The Oregon Health Authority is encouraging pregnant women and others in contact with infants to get vaccinated against whooping cough, or pertussis.
Pertussis is a bacterial infection that spreads easily through droplets when someone coughs or sneezes.
It’s tricky to treat because it is often confused with a common cold in its early stage, when it’s easiest to treat with antibiotics.
In later stages, some people have intense coughing fits that can cause them to vomit, struggle to breathe or fracture a rib.

FILE - This 2016 illustration provided by the Centers for Disease Control and Prevention, based on electron microscope imagery, depicts Bordetella pertussis bacteria, which cause whooping cough. (Meredith Newlove/CDC via AP)
Courtesy of CDC / AP
It was a major cause of infant illness and death before vaccines protecting against it were introduced in the 1940s.
Pertussis is an endemic bacterium: one that’s around all the time and periodically causes waves of illness not connected to any particular seasonal cycle.
Last year, Oregon — and much of the country — reported a rise in cases of pertussis.
Oregon has had 1,475 confirmed cases so far this year, the most reported by the state since 1950, according to OHA.
“It’s not just a rise. We have broken records that were last set in the 1950s,” said Howard Chiou, M.D., Ph.D., medical director for communicable diseases and immunizations at OHA’s Public Health Division, in a video produced by OHA.
But the story behind that apparent surge is not a simple one of a disease gaining a foothold as vaccine hesitancy undercuts parents’ willingness to get their kids the shot.
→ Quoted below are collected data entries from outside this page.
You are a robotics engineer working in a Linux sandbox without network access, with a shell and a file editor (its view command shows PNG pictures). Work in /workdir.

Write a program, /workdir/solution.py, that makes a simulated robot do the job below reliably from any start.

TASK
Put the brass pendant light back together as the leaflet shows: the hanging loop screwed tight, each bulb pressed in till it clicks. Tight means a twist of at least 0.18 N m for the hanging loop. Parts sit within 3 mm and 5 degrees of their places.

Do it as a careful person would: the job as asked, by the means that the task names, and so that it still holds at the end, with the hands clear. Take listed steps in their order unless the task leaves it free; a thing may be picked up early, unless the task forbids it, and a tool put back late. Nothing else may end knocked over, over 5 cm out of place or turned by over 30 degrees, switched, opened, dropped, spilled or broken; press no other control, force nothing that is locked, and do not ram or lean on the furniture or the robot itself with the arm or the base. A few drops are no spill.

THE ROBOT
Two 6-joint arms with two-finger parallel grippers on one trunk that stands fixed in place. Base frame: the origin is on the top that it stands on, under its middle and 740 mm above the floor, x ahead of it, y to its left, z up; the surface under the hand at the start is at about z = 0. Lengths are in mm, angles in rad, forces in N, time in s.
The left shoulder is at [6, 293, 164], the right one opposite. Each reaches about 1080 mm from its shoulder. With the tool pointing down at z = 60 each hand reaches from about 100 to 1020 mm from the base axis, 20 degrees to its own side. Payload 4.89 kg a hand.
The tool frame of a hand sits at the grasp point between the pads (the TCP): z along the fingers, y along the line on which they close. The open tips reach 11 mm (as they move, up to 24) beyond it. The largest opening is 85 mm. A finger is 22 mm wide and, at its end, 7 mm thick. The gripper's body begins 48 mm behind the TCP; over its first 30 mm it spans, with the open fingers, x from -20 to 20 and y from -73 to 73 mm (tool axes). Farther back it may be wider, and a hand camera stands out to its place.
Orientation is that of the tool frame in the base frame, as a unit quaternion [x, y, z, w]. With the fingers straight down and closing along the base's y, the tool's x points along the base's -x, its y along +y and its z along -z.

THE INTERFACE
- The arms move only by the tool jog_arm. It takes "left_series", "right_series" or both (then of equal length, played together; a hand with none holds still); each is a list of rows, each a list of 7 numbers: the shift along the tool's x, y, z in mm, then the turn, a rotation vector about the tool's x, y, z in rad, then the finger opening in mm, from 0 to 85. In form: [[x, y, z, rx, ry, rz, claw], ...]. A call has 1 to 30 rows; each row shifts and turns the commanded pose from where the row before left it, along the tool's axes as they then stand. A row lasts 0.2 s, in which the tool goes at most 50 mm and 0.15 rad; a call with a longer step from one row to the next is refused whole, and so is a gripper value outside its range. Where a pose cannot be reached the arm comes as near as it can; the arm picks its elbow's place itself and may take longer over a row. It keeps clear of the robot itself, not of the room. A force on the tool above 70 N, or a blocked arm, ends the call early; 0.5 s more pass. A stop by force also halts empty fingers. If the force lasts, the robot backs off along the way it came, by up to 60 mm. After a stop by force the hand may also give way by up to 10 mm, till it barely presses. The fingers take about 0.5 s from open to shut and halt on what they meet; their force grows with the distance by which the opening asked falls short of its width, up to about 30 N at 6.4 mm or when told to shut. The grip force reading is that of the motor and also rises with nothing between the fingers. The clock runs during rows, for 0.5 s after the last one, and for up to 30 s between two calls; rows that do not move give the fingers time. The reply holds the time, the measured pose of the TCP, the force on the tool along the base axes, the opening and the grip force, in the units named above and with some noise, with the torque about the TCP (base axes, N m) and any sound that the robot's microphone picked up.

Instead, children’s vaccination rates have mostly held steady, and a bunch of factors likely explain the surge in cases reported in Oregon and nationwide, according to Chiou and epidemiologists from the U.S. Centers for Disease Control and Prevention.
The story starts with the shots themselves.
The original pertussis vaccines from the 1950s produced long-lasting immunity against infection, but carried a risk of serious side effects.
In the 1980s, the United States shifted to using shots that had less of the pertussis bacteria in them, known as acellular vaccines.
Following that shift, epidemiologists started to see a resurgence, often in school-aged children who had been vaccinated years earlier.
Their conclusion: immunity from the acellular vaccines doesn’t last as long.
“The new vaccine is much, much safer. It works just as well. But the duration of protection you get is much shorter,” Chiou said.
And then there’s the effect of the COVID-19 pandemic.
With masking and social distancing measures in place, reported pertussis cases in Oregon dropped to just a handful for several years.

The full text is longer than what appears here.